Returning to Tyler’s post, you will notice that, despite thinking we have achieved AGI, he doesn’t think that threshold matters much to our lives in the near term. That is because, as many people have pointed out, technologies do not instantly change the world, no matter how compelling or powerful they are. Social and organizational structures change much more slowly than technology, and technology itself takes time to diffuse. Even if we have AGI today, we have years of trying to figure out how to integrate it into our existing human world.
Of course, that assumes that AI acts like a normal technology, and one whose jaggedness will never be completely solved. There is the possibility that this may not be true. The agentic capabilities we’re seeing in models like o3, like the ability to decompose complex goals, use tools, and execute multi-step plans independently, might actually accelerate diffusion dramatically compared to previous technologies. If and when AI can effectively navigate human systems on its own, rather than requiring integration, we might hit adoption thresholds much faster than historical precedent would suggest.
And there’s a deeper uncertainty here: are there capability thresholds that, once crossed, fundamentally change how these systems integrate into society? Or is it all just gradual improvement? Or will models stop improving in the future as LLMs hit a wall? The honest answer is we don’t know.
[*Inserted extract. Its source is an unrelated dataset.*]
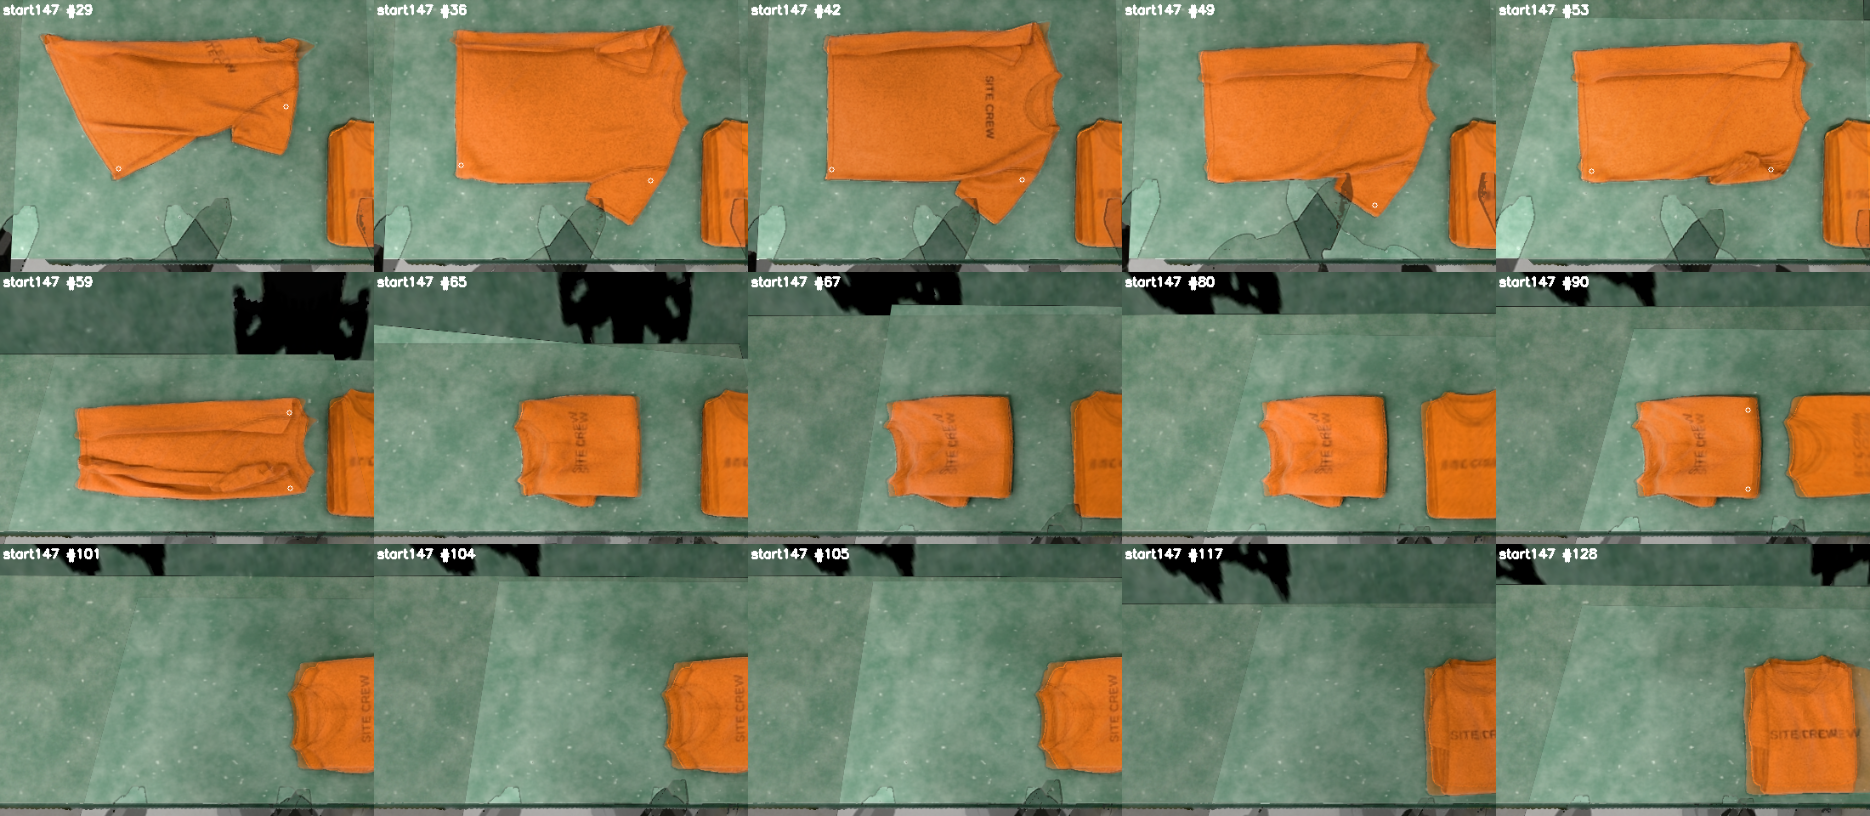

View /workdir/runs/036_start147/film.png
What’s clear is that we continue to be in uncharted territory. The latest models represent something qualitatively different from what came before, whether or not we call it AGI. Their agentic properties, combined with their jagged capabilities, create a genuinely novel situation with few clear analogues. It may be that history continues to be the best guide, and that figuring out how to successfully apply AI in a way that shows up in the economic statistics may be a process measured in decades. Or it might be that we are on the edge of some sort of faster take-off, where AI-driven change sweeps our world suddenly. Either way, those who learn to navigate this jagged landscape now will be best positioned for what comes next… whatever that is.